An OMOP-Based Open-Source Text-to-SQL Benchmark Dataset
Proceedings of the 8th Workshop on Clinical Natural Language Processing (Clinical NLP) @ LREC 2026
Abstract
Access to electronic health record (EHR) warehouses is limited by SQL expertise and complex clinical schemas. We present an open-source OMOP Common Data Model text-to-SQL benchmark (CDM v5.4) with a safety contract: output one executable SQL statement or the abstention token (<NO_SQL>) for unanswerable requests. Inputs are concept-normalized (entities as OMOP concept IDs) to decouple SQL generation from entity linking. We evaluate by executing predicted and reference queries on a synthetic OMOP PostgreSQL database, reporting Execution Accuracy (result equivalence) and a reliability score that rewards correct abstention and penalizes unsafe attempts.

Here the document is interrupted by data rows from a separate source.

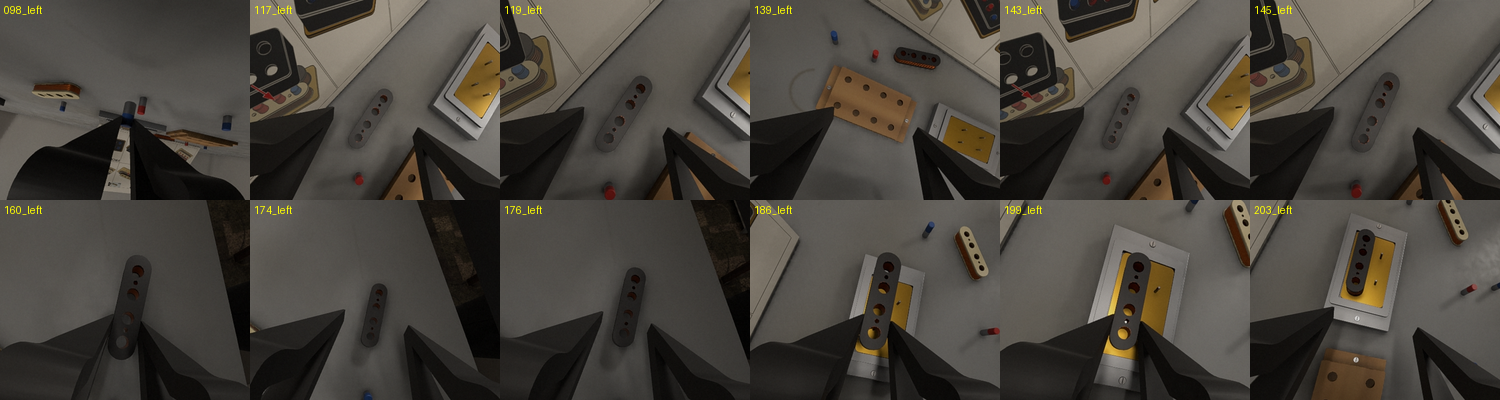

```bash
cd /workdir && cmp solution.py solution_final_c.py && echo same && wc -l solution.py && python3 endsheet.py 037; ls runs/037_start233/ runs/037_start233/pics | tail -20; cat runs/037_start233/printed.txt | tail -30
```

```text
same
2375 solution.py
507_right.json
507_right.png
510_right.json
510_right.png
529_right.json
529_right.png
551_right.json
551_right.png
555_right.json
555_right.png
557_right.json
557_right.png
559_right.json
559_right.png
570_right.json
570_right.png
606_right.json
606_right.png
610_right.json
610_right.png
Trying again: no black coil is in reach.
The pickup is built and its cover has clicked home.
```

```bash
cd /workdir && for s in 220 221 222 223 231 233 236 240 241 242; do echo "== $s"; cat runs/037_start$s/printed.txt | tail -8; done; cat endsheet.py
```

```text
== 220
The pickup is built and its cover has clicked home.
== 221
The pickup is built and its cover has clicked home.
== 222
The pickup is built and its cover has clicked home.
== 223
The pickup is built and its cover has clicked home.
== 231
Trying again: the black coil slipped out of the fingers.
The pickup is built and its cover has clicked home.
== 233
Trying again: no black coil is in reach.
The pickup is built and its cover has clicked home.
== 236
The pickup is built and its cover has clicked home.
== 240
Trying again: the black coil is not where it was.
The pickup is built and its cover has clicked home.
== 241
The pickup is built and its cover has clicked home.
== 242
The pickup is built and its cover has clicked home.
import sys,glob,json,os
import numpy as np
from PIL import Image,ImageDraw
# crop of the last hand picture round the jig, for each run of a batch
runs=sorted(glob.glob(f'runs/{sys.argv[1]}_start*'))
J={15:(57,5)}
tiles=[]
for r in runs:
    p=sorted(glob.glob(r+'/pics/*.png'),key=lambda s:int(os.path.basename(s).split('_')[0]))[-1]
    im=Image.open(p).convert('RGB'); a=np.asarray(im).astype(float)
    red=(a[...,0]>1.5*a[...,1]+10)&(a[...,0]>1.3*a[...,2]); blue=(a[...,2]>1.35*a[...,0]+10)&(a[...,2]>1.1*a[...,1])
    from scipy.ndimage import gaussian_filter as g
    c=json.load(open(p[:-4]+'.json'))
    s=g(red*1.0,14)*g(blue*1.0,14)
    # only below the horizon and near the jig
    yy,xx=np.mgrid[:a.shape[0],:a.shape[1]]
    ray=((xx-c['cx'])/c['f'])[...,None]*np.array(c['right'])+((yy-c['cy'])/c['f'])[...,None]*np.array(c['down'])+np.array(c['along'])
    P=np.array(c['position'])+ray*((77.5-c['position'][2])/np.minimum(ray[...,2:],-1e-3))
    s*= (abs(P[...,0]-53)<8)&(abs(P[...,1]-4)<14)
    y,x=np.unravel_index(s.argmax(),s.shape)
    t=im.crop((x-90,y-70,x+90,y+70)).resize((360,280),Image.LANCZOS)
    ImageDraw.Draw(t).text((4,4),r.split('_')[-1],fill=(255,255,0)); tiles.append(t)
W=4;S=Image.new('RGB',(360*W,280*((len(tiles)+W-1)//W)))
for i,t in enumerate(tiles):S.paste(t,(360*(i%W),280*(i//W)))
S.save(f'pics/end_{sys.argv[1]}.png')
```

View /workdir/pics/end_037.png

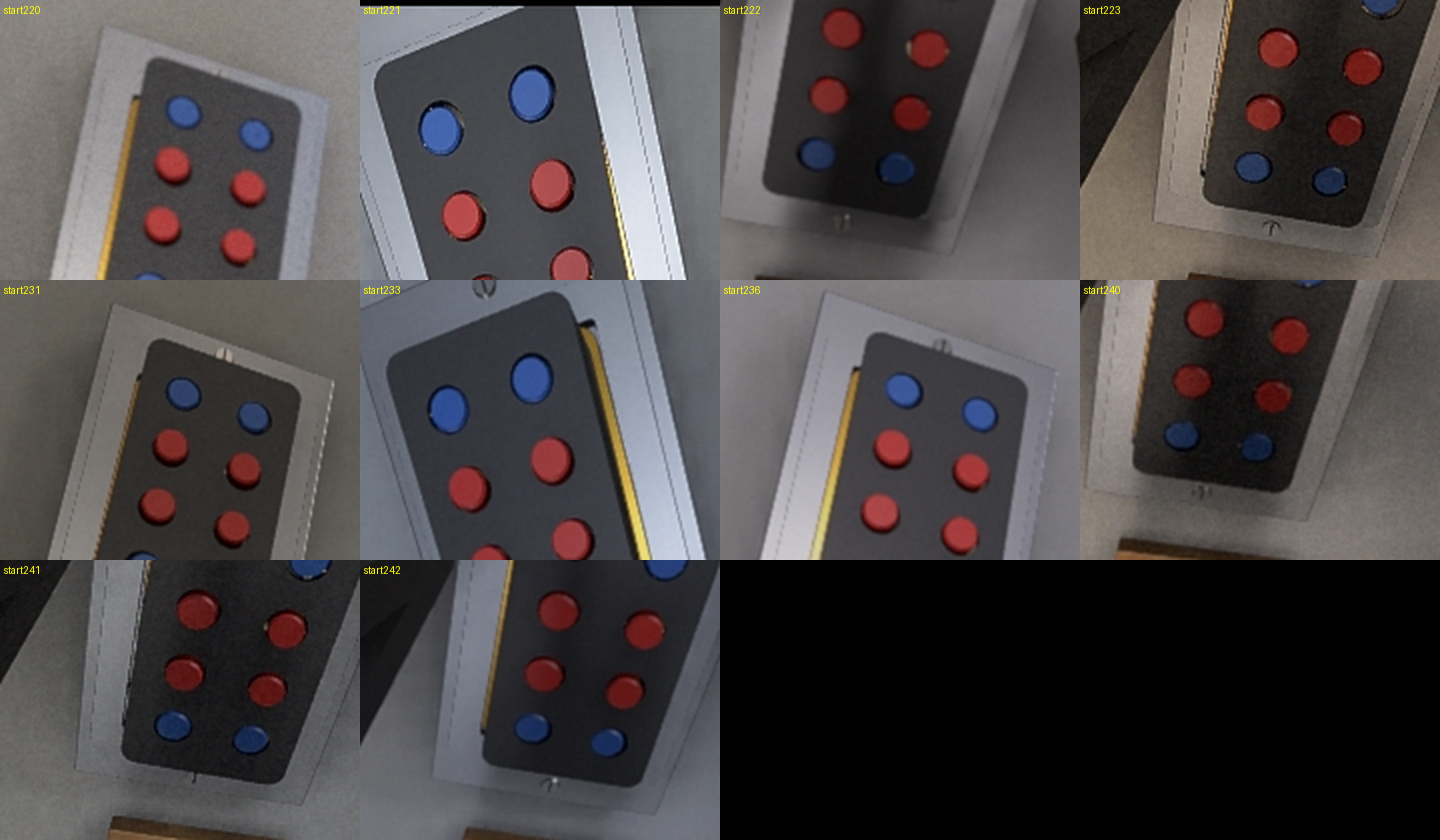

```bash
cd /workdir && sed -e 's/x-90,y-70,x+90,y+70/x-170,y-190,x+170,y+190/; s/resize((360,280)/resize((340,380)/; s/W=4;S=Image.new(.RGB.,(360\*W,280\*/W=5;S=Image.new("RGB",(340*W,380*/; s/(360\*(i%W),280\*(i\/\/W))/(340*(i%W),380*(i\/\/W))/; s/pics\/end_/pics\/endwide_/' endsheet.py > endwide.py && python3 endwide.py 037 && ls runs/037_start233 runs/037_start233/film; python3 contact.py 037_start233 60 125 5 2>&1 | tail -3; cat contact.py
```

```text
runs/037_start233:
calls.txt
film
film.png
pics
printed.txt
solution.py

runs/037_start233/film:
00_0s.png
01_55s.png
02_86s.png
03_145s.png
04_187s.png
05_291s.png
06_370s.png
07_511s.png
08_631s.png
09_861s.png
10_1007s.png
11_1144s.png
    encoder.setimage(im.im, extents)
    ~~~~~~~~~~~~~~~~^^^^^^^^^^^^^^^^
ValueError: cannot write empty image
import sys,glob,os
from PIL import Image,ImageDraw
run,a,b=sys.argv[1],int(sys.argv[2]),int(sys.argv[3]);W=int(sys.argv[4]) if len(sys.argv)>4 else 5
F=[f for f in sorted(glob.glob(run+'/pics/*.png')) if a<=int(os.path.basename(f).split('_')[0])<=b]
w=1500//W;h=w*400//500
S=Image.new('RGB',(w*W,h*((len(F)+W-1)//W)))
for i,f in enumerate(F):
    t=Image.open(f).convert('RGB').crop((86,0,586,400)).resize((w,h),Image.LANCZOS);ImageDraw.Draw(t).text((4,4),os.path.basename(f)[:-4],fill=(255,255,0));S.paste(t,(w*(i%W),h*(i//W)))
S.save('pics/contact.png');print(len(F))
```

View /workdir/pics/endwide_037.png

The dataset includes 6,690 paraphrases from 75 OMOP-adapted templates with leakage-resistant template/SQL-variation splits. LoRA-tuned Llama-3-8B-Instruct achieves 93.55% execution accuracy with improved abstention reliability, while schema-injected baselines fail the contract. We release the dataset, splits, database dump, and a reproducible evaluation pipeline to support reliable clinical analytics assistants.